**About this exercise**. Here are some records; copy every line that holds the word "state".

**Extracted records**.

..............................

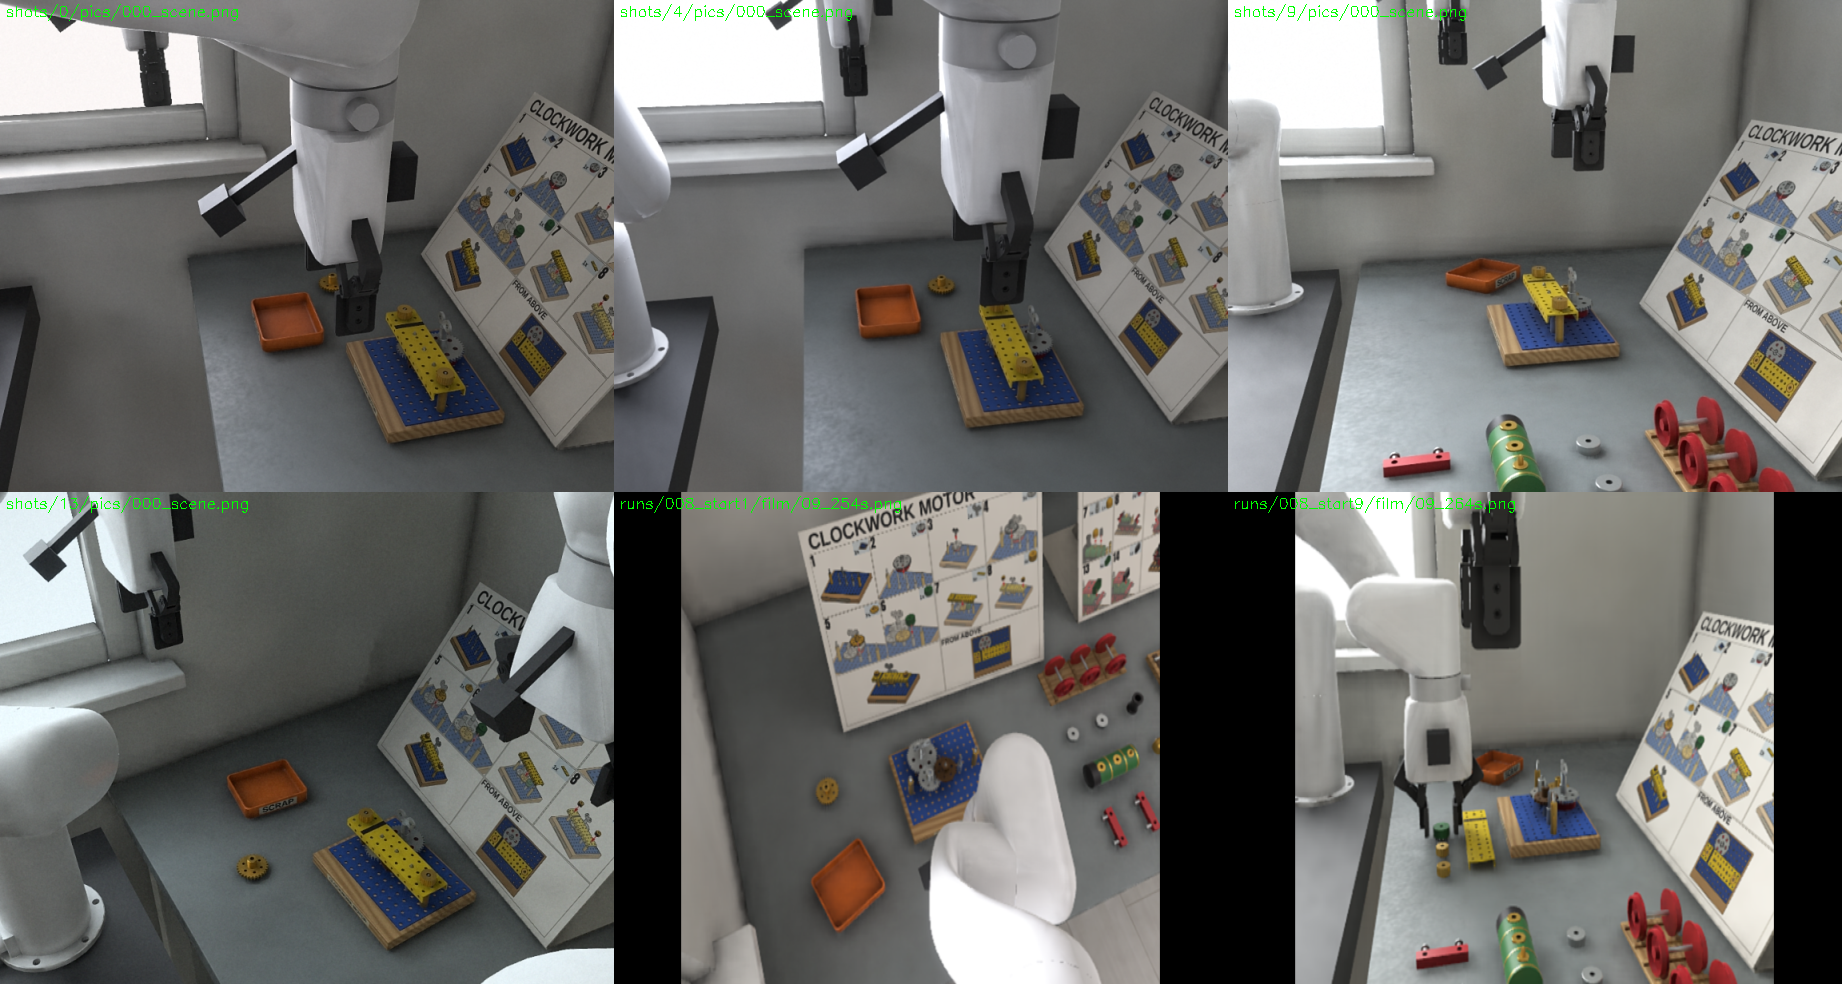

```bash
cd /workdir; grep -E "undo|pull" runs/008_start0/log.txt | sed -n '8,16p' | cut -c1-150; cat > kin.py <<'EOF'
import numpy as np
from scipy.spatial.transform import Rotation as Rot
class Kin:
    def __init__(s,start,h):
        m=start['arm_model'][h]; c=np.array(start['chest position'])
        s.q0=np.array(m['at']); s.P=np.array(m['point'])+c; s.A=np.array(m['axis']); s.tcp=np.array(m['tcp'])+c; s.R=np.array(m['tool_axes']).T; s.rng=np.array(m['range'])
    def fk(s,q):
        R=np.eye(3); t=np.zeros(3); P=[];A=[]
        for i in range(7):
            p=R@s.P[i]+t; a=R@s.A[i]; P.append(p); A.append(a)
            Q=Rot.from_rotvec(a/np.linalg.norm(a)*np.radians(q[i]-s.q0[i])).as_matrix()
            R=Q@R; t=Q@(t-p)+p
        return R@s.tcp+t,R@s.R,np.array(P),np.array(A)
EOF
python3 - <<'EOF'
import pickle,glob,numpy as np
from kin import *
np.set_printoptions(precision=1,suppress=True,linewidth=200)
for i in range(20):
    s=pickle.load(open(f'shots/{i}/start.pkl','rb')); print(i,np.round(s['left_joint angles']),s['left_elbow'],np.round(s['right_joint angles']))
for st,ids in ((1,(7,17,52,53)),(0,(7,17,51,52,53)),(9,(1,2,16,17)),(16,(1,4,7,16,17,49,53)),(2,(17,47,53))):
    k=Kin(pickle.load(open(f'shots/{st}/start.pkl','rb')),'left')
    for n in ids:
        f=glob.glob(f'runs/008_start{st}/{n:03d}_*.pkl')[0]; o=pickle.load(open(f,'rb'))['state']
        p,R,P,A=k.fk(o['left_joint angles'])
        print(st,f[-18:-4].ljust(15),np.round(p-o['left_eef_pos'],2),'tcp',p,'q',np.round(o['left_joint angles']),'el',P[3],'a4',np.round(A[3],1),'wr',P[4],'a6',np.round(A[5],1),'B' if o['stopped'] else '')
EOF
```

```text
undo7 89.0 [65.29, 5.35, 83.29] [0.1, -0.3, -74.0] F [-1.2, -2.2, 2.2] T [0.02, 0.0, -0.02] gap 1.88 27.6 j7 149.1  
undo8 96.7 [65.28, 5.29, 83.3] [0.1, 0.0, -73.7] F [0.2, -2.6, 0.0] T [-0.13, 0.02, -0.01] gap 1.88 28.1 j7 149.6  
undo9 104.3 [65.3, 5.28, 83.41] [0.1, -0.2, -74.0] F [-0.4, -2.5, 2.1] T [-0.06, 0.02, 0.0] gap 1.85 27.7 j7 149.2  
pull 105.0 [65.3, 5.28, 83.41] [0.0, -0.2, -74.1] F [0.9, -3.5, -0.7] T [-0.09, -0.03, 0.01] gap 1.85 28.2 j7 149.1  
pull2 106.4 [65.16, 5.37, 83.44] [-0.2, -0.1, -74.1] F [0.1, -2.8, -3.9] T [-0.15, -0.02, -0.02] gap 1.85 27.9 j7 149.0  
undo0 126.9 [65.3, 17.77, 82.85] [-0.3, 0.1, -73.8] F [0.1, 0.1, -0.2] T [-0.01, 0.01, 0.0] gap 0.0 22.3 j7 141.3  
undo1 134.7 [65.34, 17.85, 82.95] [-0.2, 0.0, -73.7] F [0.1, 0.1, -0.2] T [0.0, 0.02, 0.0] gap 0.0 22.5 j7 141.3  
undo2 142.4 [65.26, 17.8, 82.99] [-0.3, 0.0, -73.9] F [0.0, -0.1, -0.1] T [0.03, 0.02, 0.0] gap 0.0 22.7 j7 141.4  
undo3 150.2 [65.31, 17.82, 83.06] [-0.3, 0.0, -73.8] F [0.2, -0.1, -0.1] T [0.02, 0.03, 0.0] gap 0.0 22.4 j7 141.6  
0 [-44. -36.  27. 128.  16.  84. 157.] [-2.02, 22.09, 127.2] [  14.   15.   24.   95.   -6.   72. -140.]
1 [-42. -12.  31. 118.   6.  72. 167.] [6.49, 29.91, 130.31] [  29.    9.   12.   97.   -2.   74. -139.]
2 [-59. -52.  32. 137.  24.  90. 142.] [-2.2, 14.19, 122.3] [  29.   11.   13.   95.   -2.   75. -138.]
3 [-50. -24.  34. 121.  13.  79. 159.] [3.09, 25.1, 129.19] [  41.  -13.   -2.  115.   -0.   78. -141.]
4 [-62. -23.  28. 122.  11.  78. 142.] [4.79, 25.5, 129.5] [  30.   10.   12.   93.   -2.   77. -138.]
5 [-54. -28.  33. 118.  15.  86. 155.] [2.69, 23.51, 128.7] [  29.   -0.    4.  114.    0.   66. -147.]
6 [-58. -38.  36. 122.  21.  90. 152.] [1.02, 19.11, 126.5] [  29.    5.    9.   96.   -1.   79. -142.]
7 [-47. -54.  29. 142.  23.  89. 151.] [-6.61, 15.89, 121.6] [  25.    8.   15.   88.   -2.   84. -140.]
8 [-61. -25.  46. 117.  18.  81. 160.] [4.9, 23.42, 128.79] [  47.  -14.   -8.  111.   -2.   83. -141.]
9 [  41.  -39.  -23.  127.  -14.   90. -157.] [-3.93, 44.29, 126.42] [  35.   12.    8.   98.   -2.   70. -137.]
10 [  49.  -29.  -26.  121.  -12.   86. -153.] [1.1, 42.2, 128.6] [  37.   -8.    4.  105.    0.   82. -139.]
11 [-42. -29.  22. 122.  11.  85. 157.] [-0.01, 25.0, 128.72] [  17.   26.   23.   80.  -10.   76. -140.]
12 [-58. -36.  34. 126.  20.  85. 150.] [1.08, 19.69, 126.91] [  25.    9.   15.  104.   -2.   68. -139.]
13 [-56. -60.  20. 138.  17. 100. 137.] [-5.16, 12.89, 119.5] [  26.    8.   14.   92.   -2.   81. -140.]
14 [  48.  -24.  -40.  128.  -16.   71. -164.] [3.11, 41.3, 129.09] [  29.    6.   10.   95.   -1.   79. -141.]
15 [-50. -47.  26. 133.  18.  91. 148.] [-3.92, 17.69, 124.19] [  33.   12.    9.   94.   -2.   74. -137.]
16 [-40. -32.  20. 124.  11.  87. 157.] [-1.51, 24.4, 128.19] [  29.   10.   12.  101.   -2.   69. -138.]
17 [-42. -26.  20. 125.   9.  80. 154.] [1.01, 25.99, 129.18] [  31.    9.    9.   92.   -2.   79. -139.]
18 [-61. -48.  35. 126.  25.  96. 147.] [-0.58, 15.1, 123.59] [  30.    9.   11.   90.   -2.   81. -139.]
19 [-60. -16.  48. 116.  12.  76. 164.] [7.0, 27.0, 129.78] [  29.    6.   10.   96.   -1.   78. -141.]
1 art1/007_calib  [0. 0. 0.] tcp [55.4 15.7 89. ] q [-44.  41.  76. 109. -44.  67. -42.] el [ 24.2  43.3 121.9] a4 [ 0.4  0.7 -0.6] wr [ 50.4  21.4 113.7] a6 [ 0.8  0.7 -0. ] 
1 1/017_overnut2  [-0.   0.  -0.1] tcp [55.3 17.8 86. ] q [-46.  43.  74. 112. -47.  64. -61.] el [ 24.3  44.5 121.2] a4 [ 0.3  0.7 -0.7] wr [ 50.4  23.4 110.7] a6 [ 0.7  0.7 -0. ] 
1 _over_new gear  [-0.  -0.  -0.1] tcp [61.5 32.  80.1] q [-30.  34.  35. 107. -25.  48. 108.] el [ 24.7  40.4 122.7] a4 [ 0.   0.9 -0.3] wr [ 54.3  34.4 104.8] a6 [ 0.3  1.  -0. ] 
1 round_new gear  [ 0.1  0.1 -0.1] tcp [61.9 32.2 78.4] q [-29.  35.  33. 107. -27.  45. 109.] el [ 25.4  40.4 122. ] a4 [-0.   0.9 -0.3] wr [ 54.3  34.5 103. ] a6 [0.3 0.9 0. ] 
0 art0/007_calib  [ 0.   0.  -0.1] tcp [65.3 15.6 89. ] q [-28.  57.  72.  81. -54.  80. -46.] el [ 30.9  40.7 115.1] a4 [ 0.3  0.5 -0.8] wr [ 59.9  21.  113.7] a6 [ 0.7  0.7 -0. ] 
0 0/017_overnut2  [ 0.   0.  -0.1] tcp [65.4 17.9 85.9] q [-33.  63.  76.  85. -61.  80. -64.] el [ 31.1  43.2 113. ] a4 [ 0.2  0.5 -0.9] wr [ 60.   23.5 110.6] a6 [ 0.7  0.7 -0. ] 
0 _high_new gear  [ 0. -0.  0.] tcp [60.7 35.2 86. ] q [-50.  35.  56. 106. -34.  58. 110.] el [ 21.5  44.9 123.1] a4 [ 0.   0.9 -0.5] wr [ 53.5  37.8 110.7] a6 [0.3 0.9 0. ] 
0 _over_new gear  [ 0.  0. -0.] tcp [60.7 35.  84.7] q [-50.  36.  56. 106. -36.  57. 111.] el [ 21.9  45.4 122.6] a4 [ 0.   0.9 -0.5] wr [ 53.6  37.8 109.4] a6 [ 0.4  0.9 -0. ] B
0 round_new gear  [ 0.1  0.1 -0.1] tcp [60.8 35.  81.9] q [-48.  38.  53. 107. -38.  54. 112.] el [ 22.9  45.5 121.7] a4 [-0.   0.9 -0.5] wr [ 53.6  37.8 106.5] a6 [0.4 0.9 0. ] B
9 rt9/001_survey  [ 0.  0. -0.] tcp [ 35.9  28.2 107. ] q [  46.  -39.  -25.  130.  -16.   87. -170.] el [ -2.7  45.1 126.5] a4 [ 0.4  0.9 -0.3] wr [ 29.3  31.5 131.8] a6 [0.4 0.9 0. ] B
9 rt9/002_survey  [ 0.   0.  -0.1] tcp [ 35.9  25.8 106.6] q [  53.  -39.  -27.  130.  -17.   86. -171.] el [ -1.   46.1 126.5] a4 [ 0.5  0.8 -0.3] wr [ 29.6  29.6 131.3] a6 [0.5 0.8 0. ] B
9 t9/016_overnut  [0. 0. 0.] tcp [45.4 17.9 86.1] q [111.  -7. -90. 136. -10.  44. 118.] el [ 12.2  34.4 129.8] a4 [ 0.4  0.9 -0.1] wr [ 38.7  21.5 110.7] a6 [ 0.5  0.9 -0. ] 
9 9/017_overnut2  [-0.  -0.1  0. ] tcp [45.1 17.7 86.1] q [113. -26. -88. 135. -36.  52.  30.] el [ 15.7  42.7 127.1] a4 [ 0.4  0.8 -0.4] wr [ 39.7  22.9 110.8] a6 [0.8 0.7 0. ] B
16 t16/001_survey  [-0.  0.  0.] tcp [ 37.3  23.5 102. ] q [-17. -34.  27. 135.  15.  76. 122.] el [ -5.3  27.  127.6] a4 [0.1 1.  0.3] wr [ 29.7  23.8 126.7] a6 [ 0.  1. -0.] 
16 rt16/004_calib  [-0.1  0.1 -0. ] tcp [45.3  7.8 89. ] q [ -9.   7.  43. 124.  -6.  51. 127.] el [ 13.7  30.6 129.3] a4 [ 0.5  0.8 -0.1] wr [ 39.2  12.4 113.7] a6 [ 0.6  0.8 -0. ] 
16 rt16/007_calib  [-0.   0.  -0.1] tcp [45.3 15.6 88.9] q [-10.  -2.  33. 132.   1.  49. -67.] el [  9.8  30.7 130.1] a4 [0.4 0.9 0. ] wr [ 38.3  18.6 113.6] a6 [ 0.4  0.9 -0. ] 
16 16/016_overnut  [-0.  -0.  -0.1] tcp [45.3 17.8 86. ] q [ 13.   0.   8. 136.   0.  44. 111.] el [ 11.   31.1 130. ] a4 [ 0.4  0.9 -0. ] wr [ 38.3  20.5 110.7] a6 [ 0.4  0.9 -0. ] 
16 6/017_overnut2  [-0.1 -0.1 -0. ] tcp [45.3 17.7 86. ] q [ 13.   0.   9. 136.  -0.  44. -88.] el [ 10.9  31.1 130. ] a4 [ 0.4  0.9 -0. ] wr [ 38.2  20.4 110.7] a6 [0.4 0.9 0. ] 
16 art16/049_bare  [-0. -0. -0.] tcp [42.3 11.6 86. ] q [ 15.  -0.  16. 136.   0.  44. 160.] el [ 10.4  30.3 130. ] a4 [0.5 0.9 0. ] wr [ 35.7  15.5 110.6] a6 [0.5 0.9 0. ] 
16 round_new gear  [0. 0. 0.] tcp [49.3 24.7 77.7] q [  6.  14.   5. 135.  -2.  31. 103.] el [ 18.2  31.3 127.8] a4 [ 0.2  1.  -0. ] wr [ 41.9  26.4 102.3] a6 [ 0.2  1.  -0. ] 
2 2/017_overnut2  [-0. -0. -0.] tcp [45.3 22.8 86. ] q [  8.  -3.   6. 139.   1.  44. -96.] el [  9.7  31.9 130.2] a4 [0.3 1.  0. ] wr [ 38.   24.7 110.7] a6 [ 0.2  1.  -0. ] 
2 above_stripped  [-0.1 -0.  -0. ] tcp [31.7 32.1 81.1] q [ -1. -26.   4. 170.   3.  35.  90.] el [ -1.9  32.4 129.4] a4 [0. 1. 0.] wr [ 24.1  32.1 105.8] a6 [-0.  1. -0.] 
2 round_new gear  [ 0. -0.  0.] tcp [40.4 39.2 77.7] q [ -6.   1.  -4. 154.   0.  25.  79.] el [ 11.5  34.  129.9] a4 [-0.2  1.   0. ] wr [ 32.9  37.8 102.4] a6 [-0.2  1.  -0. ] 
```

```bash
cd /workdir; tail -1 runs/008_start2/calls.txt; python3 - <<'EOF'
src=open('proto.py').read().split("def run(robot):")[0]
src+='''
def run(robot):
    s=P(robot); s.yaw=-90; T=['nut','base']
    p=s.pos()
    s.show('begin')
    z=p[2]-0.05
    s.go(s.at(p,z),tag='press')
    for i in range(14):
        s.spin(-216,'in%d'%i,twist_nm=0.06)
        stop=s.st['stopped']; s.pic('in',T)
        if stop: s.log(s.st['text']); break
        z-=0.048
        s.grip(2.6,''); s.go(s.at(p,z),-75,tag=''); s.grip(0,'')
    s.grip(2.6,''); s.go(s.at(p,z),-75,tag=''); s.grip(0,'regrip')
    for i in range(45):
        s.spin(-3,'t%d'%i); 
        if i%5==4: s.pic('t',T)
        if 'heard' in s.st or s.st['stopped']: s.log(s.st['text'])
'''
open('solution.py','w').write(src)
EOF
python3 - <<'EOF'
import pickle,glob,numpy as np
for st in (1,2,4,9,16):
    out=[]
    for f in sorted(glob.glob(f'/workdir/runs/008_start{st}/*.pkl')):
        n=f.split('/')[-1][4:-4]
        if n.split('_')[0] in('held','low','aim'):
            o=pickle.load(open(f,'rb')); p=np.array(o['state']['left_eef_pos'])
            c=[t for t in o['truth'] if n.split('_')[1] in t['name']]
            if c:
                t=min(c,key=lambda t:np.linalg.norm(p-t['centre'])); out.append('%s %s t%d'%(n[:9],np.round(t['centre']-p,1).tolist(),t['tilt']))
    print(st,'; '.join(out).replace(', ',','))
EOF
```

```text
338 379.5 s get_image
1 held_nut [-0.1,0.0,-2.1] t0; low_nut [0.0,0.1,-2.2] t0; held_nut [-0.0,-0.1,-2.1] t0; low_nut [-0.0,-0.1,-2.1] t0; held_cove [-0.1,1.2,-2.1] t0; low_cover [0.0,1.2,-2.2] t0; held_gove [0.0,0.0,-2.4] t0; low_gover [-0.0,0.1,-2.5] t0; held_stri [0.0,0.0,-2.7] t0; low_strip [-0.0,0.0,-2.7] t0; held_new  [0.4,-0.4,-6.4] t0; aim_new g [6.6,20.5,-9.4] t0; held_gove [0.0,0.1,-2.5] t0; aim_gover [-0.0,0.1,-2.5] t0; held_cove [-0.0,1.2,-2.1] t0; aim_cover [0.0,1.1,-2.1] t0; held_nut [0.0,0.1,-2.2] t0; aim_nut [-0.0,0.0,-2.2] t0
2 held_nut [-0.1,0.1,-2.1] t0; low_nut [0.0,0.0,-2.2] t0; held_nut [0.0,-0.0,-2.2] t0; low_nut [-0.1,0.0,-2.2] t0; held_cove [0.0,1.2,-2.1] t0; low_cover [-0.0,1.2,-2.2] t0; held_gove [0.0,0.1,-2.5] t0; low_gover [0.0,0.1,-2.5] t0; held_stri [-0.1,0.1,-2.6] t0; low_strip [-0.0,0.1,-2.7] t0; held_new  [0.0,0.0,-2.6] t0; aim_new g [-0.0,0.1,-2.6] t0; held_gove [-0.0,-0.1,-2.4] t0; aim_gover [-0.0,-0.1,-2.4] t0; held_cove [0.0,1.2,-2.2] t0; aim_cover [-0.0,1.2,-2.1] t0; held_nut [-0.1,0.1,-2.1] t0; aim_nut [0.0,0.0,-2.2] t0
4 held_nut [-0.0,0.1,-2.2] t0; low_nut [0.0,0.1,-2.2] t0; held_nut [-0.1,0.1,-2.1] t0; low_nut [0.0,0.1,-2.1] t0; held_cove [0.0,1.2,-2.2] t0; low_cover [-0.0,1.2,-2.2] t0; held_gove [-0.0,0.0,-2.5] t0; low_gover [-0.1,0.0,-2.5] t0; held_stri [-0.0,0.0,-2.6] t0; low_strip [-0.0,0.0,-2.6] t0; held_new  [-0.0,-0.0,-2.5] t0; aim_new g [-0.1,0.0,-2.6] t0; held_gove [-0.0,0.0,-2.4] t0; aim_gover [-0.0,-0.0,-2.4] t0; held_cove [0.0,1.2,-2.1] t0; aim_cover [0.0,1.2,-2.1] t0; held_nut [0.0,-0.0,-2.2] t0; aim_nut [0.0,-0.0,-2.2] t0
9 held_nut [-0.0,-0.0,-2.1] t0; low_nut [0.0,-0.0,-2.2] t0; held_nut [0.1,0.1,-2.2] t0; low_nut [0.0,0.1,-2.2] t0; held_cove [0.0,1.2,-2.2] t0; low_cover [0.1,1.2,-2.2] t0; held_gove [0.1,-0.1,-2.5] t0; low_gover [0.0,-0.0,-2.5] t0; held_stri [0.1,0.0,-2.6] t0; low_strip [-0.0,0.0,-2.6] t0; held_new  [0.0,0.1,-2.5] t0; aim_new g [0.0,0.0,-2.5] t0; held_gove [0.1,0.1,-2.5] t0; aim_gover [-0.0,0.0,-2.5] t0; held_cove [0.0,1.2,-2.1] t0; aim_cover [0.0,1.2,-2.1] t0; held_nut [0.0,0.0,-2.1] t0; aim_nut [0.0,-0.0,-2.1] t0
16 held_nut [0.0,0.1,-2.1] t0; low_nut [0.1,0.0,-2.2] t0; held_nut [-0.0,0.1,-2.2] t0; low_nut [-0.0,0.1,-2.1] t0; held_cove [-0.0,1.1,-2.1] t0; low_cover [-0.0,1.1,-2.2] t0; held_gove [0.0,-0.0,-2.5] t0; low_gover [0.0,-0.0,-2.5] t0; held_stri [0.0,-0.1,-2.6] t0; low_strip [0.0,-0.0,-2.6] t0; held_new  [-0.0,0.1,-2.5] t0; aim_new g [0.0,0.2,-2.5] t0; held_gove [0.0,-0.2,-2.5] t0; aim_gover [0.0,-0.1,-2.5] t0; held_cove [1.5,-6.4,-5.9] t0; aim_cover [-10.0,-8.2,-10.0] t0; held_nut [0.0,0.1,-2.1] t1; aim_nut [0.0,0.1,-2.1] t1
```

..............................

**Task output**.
        f=glob.glob(f'runs/008_start{st}/{n:03d}_*.pkl')[0]; o=pickle.load(open(f,'rb'))['state']
            o=pickle.load(open(f,'rb')); p=np.array(o['state']['left_eef_pos'])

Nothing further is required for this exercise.